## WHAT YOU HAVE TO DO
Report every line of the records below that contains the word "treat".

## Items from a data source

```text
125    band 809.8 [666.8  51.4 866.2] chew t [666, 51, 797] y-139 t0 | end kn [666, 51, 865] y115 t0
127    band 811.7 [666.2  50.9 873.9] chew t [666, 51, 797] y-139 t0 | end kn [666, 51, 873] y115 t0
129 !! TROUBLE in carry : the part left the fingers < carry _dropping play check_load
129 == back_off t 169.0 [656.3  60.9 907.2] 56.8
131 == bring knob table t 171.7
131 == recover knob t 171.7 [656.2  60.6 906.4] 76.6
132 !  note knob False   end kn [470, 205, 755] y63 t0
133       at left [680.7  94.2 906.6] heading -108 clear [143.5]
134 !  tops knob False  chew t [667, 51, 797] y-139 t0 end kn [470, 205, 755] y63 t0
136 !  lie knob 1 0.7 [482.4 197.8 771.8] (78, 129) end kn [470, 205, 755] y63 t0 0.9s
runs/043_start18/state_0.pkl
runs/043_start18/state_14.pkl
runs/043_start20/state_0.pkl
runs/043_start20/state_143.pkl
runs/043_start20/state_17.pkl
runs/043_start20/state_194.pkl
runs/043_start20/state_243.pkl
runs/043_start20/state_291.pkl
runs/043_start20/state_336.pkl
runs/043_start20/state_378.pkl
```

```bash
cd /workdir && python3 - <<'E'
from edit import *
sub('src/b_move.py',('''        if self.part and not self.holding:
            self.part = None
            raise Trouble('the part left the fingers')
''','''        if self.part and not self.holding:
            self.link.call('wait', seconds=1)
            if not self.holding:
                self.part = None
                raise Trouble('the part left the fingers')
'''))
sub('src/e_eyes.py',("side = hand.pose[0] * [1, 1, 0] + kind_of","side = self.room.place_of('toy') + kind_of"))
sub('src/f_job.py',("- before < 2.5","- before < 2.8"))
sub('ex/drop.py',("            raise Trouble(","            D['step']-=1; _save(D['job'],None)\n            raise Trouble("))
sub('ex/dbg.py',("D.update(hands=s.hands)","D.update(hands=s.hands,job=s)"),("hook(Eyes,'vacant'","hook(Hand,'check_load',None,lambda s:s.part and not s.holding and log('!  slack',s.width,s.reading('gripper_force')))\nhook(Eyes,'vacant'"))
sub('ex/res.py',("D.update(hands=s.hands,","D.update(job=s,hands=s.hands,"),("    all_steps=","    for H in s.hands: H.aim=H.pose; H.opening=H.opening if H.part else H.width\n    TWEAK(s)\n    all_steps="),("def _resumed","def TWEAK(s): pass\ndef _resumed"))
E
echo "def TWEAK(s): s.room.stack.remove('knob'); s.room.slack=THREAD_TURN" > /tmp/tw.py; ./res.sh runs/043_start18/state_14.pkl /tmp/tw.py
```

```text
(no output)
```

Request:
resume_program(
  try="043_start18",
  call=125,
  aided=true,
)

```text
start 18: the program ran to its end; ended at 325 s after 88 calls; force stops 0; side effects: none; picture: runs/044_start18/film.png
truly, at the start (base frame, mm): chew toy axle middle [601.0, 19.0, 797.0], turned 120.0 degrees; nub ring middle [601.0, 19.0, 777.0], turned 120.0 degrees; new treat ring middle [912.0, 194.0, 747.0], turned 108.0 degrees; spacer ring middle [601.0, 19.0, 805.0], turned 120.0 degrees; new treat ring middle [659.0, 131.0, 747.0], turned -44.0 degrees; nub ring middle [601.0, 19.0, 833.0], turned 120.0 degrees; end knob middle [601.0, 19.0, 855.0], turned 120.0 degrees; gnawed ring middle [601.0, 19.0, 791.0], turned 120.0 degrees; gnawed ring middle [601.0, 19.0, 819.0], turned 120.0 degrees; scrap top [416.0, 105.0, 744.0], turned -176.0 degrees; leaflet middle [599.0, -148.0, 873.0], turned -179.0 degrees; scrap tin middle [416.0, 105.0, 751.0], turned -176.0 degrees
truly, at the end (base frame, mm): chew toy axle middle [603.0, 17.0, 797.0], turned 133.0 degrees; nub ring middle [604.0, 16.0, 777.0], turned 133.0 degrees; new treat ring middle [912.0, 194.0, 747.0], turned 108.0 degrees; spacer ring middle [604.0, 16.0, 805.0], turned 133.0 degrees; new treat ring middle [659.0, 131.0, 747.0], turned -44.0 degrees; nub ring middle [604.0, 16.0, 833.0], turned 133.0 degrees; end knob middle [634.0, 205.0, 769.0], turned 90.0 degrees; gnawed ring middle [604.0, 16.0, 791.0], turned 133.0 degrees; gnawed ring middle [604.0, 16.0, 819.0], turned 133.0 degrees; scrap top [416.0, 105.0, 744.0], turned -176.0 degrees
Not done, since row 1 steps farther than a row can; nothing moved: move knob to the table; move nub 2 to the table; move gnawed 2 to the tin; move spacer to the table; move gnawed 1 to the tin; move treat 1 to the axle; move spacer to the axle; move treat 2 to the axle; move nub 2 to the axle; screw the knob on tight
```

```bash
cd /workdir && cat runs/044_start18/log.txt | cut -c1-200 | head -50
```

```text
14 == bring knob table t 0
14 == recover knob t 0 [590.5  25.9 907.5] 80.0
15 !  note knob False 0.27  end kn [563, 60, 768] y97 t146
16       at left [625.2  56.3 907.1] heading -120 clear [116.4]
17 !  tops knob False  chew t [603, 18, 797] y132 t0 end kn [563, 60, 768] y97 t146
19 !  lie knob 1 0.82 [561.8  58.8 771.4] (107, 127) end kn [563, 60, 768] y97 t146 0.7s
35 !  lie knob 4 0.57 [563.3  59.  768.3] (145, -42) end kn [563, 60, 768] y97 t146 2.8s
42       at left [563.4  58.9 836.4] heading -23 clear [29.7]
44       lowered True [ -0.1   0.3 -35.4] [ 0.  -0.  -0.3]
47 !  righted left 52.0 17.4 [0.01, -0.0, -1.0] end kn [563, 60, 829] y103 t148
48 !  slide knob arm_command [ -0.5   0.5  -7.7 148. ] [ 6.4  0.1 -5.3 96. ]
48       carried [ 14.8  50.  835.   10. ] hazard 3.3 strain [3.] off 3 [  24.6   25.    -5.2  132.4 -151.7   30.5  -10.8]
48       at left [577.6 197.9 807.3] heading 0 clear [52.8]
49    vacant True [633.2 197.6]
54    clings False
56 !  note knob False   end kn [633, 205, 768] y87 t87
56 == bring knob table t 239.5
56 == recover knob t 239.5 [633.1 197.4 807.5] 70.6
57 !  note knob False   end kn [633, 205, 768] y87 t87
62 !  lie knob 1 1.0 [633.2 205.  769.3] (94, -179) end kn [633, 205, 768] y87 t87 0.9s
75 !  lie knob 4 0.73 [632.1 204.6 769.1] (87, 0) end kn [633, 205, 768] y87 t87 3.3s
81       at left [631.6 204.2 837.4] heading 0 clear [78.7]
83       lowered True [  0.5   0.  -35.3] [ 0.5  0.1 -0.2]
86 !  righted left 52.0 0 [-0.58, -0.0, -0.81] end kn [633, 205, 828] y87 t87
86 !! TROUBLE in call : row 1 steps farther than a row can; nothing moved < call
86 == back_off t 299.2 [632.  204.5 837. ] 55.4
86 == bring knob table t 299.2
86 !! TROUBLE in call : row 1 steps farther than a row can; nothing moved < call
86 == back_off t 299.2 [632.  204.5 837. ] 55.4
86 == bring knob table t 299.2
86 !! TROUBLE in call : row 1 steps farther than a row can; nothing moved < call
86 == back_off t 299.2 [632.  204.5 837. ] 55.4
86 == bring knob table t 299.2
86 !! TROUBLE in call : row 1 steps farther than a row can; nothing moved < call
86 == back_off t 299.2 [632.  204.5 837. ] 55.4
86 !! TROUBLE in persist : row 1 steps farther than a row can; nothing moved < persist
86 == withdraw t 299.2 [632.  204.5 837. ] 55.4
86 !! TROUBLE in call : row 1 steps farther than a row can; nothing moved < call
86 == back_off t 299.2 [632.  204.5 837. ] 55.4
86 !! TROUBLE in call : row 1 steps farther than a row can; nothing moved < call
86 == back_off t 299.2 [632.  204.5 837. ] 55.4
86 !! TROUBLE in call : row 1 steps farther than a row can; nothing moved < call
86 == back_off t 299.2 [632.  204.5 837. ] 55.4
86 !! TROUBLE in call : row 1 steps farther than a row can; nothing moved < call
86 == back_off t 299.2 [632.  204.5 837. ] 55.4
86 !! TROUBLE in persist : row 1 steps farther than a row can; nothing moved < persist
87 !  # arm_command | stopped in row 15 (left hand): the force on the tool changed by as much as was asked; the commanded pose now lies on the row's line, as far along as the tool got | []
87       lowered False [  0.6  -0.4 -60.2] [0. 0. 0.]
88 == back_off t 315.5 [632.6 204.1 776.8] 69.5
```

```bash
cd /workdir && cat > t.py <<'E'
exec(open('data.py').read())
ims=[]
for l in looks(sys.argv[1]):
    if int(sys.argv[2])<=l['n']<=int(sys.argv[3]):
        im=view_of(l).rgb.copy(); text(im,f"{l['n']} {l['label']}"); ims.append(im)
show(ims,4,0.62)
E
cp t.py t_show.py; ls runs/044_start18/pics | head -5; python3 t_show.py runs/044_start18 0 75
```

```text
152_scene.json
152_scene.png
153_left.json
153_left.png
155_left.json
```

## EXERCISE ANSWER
truly, at the start (base frame, mm): chew toy axle middle [601.0, 19.0, 797.0], turned 120.0 degrees; nub ring middle [601.0, 19.0, 777.0], turned 120.0 degrees; new treat ring middle [912.0, 194.0, 747.0], turned 108.0 degrees; spacer ring middle [601.0, 19.0, 805.0], turned 120.0 degrees; new treat ring middle [659.0, 131.0, 747.0], turned -44.0 degrees; nub ring middle [601.0, 19.0, 833.0], turned 120.0 degrees; end knob middle [601.0, 19.0, 855.0], turned 120.0 degrees; gnawed ring middle [601.0, 19.0, 791.0], turned 120.0 degrees; gnawed ring middle [601.0, 19.0, 819.0], turned 120.0 degrees; scrap top [416.0, 105.0, 744.0], turned -176.0 degrees; leaflet middle [599.0, -148.0, 873.0], turned -179.0 degrees; scrap tin middle [416.0, 105.0, 751.0], turned -176.0 degrees
truly, at the end (base frame, mm): chew toy axle middle [603.0, 17.0, 797.0], turned 133.0 degrees; nub ring middle [604.0, 16.0, 777.0], turned 133.0 degrees; new treat ring middle [912.0, 194.0, 747.0], turned 108.0 degrees; spacer ring middle [604.0, 16.0, 805.0], turned 133.0 degrees; new treat ring middle [659.0, 131.0, 747.0], turned -44.0 degrees; nub ring middle [604.0, 16.0, 833.0], turned 133.0 degrees; end knob middle [634.0, 205.0, 769.0], turned 90.0 degrees; gnawed ring middle [604.0, 16.0, 791.0], turned 133.0 degrees; gnawed ring middle [604.0, 16.0, 819.0], turned 133.0 degrees; scrap top [416.0, 105.0, 744.0], turned -176.0 degrees
Not done, since row 1 steps farther than a row can; nothing moved: move knob to the table; move nub 2 to the table; move gnawed 2 to the tin; move spacer to the table; move gnawed 1 to the tin; move treat 1 to the axle; move spacer to the axle; move treat 2 to the axle; move nub 2 to the axle; screw the knob on tight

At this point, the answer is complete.